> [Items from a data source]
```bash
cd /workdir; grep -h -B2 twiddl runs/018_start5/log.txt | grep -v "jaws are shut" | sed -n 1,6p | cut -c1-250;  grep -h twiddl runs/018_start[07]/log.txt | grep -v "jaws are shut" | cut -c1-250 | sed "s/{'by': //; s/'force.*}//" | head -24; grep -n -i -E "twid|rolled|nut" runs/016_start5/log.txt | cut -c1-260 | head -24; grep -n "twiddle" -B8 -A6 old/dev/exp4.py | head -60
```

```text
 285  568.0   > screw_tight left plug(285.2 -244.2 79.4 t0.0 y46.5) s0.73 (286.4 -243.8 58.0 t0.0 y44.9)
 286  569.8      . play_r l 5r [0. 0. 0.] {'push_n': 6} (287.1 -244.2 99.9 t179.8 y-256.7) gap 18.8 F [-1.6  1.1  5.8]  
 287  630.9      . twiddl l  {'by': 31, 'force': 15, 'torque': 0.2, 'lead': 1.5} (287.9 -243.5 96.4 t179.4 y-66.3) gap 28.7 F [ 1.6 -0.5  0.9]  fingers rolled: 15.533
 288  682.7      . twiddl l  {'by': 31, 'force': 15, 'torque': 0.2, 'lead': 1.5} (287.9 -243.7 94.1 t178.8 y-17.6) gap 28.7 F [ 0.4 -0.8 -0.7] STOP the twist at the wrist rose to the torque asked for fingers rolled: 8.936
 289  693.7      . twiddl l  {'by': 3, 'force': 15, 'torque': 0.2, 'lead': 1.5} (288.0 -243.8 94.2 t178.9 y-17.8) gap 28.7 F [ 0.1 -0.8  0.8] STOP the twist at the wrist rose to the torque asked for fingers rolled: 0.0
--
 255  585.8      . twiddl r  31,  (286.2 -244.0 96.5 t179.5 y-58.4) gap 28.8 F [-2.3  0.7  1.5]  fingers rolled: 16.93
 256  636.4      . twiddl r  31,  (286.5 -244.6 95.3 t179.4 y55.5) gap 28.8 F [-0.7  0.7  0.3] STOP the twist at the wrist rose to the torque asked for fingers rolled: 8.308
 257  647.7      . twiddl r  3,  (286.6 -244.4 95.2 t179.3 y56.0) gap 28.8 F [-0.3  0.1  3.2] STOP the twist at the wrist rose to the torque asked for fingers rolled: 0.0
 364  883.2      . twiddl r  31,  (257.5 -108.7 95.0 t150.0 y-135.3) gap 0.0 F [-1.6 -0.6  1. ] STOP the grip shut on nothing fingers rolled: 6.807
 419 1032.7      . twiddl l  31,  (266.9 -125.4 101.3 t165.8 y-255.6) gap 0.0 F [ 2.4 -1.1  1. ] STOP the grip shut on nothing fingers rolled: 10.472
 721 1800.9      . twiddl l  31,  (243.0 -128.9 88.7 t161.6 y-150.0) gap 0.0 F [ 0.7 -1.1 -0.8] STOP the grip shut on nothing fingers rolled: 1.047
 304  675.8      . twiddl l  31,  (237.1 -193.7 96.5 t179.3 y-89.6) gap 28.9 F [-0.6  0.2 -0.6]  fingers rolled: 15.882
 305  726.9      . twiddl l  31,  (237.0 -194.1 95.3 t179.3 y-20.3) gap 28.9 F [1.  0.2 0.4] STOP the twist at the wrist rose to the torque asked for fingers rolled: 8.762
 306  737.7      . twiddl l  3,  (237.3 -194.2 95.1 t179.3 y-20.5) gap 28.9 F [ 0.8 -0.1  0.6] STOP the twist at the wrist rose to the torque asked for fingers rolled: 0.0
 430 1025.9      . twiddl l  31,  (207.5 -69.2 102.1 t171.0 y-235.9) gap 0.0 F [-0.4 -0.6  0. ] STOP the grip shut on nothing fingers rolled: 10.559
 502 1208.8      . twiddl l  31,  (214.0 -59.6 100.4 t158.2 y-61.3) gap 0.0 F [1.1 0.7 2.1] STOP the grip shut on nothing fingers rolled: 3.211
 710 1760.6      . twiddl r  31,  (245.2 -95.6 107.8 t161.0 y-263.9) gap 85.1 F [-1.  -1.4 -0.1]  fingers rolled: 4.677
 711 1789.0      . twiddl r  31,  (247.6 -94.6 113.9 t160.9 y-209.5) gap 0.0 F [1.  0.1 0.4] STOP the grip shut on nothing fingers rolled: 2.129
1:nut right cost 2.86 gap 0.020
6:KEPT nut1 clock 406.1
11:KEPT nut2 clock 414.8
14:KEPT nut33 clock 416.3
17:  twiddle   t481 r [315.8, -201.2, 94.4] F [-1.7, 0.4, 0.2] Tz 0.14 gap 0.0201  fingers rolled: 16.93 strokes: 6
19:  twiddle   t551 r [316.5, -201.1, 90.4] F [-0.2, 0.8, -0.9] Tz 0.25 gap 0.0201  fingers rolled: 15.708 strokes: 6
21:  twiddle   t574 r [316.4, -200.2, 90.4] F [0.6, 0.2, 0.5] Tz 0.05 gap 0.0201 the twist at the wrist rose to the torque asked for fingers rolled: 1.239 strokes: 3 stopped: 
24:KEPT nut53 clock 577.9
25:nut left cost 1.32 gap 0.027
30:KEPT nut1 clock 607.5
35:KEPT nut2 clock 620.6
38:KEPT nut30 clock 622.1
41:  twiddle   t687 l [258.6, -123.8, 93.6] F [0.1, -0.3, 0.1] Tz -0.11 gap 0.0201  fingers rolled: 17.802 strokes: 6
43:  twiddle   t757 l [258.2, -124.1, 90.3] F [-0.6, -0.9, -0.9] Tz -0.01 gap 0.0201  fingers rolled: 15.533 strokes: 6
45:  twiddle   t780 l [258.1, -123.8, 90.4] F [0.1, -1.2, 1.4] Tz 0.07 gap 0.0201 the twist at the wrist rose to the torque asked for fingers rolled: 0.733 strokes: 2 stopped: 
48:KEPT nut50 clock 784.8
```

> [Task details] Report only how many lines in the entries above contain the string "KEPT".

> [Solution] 8